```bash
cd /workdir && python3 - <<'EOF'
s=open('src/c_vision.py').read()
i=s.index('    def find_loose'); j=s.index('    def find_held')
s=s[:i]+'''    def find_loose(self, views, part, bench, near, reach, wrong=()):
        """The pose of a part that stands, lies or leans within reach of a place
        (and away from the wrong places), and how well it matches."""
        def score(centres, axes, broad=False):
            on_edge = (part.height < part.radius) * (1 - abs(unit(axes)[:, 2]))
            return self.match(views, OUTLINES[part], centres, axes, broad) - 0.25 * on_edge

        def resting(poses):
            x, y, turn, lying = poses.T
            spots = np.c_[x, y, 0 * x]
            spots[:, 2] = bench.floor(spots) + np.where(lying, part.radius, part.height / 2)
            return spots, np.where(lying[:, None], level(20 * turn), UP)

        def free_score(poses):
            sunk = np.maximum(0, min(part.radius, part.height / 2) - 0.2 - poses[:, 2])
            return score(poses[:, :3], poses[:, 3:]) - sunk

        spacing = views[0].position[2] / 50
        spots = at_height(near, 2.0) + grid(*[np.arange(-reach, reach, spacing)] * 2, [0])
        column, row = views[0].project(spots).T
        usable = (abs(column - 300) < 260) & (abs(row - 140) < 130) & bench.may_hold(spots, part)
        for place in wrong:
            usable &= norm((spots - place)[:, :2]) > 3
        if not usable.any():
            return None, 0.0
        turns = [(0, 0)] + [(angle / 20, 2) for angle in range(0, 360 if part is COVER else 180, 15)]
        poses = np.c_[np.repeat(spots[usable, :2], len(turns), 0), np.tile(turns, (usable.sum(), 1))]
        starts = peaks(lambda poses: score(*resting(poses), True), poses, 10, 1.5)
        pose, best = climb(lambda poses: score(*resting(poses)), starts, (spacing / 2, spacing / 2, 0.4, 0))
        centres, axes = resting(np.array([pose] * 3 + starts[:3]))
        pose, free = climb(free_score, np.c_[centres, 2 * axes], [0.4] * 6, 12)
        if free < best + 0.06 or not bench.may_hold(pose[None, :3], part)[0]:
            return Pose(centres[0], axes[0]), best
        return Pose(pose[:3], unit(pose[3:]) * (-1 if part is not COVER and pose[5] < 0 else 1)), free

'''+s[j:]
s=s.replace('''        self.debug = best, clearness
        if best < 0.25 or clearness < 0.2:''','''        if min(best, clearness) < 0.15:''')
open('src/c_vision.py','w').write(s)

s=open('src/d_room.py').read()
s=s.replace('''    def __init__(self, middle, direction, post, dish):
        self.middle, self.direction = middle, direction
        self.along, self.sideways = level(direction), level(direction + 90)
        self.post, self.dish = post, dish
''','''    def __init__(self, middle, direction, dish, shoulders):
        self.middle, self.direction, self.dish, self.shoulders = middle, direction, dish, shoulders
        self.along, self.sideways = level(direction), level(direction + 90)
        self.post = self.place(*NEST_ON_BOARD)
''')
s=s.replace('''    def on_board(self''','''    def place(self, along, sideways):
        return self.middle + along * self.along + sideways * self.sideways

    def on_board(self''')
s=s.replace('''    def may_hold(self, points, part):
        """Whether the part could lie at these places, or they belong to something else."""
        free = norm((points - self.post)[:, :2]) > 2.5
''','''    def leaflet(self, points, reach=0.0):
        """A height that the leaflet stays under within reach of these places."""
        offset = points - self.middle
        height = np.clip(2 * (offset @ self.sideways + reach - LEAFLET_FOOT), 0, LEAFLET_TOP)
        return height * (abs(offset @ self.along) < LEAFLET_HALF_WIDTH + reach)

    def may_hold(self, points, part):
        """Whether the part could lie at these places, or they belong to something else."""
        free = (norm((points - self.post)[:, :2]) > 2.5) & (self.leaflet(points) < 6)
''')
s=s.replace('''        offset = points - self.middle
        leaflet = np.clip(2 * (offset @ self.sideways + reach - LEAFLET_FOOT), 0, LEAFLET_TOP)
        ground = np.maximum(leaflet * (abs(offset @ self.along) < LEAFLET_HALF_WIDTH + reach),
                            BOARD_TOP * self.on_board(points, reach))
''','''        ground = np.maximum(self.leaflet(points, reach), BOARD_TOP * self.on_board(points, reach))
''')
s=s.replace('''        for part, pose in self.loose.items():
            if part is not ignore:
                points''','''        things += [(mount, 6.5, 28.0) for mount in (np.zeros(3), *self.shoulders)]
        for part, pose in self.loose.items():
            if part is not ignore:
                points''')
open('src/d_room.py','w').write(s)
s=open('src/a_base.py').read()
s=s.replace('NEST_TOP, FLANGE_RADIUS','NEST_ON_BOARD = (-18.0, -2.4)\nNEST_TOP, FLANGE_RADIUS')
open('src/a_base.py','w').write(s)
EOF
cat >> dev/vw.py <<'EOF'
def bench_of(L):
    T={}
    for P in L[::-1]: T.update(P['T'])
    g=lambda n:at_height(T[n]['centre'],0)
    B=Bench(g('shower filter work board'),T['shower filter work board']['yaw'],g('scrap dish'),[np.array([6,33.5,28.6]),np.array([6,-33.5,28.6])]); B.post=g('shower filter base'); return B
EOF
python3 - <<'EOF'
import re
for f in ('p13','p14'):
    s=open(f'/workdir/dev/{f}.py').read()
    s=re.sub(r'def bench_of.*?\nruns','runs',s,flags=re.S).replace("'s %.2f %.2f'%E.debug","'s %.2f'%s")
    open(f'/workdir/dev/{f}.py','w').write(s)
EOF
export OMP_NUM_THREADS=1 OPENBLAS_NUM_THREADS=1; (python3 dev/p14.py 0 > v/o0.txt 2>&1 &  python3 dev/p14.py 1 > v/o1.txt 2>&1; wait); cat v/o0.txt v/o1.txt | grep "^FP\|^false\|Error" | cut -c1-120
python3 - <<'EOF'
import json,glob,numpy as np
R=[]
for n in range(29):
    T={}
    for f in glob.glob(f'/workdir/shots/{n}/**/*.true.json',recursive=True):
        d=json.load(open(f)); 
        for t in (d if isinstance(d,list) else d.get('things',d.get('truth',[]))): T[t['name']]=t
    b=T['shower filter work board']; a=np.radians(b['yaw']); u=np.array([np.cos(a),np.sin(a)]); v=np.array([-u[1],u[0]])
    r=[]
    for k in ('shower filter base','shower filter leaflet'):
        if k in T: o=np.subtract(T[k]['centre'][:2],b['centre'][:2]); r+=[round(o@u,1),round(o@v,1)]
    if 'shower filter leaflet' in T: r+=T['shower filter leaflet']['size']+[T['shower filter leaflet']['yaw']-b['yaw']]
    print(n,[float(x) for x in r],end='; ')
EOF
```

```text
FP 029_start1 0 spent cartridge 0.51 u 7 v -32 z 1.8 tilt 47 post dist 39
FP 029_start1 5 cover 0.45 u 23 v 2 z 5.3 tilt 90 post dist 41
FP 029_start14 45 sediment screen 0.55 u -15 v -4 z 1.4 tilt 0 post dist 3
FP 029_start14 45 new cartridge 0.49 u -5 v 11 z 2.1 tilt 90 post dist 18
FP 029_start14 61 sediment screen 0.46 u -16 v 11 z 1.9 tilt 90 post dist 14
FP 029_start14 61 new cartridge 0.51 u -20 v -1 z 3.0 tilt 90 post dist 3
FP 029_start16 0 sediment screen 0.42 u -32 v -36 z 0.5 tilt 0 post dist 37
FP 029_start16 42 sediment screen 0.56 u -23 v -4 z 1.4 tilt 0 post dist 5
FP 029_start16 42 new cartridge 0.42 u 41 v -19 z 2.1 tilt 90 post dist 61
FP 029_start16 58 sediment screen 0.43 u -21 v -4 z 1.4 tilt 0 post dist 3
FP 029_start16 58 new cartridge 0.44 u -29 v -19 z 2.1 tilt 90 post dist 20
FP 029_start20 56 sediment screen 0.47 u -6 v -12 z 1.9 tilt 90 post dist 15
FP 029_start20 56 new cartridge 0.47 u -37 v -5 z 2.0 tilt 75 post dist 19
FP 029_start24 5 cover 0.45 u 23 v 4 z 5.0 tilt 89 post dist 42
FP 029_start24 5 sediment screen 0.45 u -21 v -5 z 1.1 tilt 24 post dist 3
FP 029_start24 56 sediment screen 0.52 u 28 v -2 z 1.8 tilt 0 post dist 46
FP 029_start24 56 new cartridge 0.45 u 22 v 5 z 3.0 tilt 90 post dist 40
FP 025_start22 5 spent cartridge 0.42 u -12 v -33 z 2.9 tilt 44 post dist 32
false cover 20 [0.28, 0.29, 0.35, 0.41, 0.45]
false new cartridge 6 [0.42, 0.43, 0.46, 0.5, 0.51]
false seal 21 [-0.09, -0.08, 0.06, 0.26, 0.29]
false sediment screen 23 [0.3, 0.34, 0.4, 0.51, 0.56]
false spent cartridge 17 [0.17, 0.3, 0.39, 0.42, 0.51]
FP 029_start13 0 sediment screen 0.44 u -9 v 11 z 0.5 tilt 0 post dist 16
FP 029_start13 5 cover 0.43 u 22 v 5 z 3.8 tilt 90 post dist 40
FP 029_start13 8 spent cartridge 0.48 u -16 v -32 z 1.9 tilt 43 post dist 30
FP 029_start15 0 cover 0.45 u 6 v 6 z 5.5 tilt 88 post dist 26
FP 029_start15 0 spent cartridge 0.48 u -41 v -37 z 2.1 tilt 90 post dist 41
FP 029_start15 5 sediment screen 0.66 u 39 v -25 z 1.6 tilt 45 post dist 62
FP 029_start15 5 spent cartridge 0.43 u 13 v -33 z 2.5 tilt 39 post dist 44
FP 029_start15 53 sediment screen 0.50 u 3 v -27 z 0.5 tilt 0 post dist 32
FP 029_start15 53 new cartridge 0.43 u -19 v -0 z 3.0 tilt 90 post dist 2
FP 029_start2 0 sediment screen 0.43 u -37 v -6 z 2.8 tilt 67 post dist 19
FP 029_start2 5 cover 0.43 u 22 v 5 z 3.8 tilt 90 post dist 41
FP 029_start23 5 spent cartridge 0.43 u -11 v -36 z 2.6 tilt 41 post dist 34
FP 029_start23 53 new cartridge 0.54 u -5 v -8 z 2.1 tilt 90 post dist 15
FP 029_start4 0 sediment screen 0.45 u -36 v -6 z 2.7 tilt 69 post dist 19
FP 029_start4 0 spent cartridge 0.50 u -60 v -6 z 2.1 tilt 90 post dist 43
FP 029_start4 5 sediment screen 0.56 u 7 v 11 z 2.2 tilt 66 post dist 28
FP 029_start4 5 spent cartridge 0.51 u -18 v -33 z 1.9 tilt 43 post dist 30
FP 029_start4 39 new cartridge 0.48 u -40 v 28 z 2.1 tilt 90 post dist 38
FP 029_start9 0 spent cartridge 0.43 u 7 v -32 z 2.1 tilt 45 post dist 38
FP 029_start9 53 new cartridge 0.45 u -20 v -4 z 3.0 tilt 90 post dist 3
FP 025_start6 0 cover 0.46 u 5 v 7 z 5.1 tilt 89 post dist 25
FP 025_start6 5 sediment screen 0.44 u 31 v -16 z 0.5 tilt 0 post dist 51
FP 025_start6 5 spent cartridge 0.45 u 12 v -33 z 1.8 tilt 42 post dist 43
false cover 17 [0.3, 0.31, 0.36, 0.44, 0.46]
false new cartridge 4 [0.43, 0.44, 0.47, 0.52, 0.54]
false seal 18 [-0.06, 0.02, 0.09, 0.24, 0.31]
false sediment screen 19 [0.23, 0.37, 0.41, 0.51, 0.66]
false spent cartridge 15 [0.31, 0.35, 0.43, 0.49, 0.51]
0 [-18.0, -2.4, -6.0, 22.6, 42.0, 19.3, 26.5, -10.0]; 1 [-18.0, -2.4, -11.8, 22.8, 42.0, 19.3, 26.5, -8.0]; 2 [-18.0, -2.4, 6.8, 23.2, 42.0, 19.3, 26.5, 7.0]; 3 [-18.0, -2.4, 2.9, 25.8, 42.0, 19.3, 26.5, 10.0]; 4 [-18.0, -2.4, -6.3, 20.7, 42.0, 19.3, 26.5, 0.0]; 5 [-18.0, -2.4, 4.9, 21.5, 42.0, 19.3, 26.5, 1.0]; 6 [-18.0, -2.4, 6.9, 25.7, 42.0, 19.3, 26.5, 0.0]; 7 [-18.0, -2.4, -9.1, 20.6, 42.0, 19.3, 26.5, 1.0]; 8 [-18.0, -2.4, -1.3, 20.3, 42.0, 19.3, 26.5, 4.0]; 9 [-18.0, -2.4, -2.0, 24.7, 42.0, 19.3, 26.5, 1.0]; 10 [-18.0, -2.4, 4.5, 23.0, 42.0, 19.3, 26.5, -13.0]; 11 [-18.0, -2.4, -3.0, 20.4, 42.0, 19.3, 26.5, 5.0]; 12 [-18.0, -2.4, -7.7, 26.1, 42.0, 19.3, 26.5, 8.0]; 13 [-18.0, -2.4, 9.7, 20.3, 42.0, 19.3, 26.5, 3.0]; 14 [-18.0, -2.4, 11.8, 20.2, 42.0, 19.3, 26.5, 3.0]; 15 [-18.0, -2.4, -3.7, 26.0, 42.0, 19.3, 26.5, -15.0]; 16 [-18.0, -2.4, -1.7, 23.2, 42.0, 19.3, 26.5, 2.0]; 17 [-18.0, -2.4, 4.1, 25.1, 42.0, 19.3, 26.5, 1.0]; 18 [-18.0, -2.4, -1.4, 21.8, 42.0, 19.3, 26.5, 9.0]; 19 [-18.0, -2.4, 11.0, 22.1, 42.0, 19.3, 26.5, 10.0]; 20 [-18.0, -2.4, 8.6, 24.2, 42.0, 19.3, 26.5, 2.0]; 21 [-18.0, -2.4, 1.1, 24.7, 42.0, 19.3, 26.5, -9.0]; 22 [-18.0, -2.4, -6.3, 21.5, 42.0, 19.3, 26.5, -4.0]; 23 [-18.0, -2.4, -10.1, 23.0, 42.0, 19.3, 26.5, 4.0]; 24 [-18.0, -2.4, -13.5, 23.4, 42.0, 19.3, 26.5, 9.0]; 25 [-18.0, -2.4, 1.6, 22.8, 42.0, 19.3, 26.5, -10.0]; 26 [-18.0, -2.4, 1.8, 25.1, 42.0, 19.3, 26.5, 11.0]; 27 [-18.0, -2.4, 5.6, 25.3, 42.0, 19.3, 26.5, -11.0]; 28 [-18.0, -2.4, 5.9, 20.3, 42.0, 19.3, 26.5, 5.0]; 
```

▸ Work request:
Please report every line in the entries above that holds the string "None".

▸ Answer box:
            return spots, np.where(lying[:, None], level(20 * turn), UP)
            return None, 0.0
        if free < best + 0.06 or not bench.may_hold(pose[None, :3], part)[0]:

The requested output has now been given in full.